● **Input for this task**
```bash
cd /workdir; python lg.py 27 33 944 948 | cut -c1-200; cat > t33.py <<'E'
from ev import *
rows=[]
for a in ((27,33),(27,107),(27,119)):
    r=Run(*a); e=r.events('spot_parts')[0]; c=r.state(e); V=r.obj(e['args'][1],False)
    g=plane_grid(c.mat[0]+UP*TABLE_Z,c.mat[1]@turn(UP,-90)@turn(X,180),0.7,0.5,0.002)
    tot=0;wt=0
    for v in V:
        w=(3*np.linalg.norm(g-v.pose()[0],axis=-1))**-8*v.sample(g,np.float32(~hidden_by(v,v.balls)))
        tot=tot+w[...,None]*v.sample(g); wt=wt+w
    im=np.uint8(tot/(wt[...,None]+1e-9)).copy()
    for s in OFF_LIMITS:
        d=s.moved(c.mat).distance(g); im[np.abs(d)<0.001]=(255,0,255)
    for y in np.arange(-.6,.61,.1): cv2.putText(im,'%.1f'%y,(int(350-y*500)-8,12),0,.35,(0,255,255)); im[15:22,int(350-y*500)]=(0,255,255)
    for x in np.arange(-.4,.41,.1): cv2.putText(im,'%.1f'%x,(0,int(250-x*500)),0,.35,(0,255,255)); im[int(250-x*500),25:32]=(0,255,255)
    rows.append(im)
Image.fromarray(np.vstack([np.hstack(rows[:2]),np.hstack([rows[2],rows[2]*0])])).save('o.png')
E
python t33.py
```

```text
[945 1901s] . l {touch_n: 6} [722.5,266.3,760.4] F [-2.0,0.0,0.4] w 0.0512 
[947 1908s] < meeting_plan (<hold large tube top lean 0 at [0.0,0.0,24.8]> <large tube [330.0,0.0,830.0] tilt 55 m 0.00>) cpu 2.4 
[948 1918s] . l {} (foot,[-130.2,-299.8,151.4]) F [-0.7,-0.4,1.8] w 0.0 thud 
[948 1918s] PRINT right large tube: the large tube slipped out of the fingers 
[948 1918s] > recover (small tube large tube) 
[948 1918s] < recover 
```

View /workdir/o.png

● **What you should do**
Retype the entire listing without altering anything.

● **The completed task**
```bash
cd /workdir; python lg.py 27 33 944 948 | cut -c1-200; cat > t33.py <<'E'
from ev import *
rows=[]
for a in ((27,33),(27,107),(27,119)):
    r=Run(*a); e=r.events('spot_parts')[0]; c=r.state(e); V=r.obj(e['args'][1],False)
    g=plane_grid(c.mat[0]+UP*TABLE_Z,c.mat[1]@turn(UP,-90)@turn(X,180),0.7,0.5,0.002)
    tot=0;wt=0
    for v in V:
        w=(3*np.linalg.norm(g-v.pose()[0],axis=-1))**-8*v.sample(g,np.float32(~hidden_by(v,v.balls)))
        tot=tot+w[...,None]*v.sample(g); wt=wt+w
    im=np.uint8(tot/(wt[...,None]+1e-9)).copy()
    for s in OFF_LIMITS:
        d=s.moved(c.mat).distance(g); im[np.abs(d)<0.001]=(255,0,255)
    for y in np.arange(-.6,.61,.1): cv2.putText(im,'%.1f'%y,(int(350-y*500)-8,12),0,.35,(0,255,255)); im[15:22,int(350-y*500)]=(0,255,255)
    for x in np.arange(-.4,.41,.1): cv2.putText(im,'%.1f'%x,(0,int(250-x*500)),0,.35,(0,255,255)); im[int(250-x*500),25:32]=(0,255,255)
    rows.append(im)
Image.fromarray(np.vstack([np.hstack(rows[:2]),np.hstack([rows[2],rows[2]*0])])).save('o.png')
E
python t33.py
```

```text
[945 1901s] . l {touch_n: 6} [722.5,266.3,760.4] F [-2.0,0.0,0.4] w 0.0512 
[947 1908s] < meeting_plan (<hold large tube top lean 0 at [0.0,0.0,24.8]> <large tube [330.0,0.0,830.0] tilt 55 m 0.00>) cpu 2.4 
[948 1918s] . l {} (foot,[-130.2,-299.8,151.4]) F [-0.7,-0.4,1.8] w 0.0 thud 
[948 1918s] PRINT right large tube: the large tube slipped out of the fingers 
[948 1918s] > recover (small tube large tube) 
[948 1918s] < recover 
```

View /workdir/o.png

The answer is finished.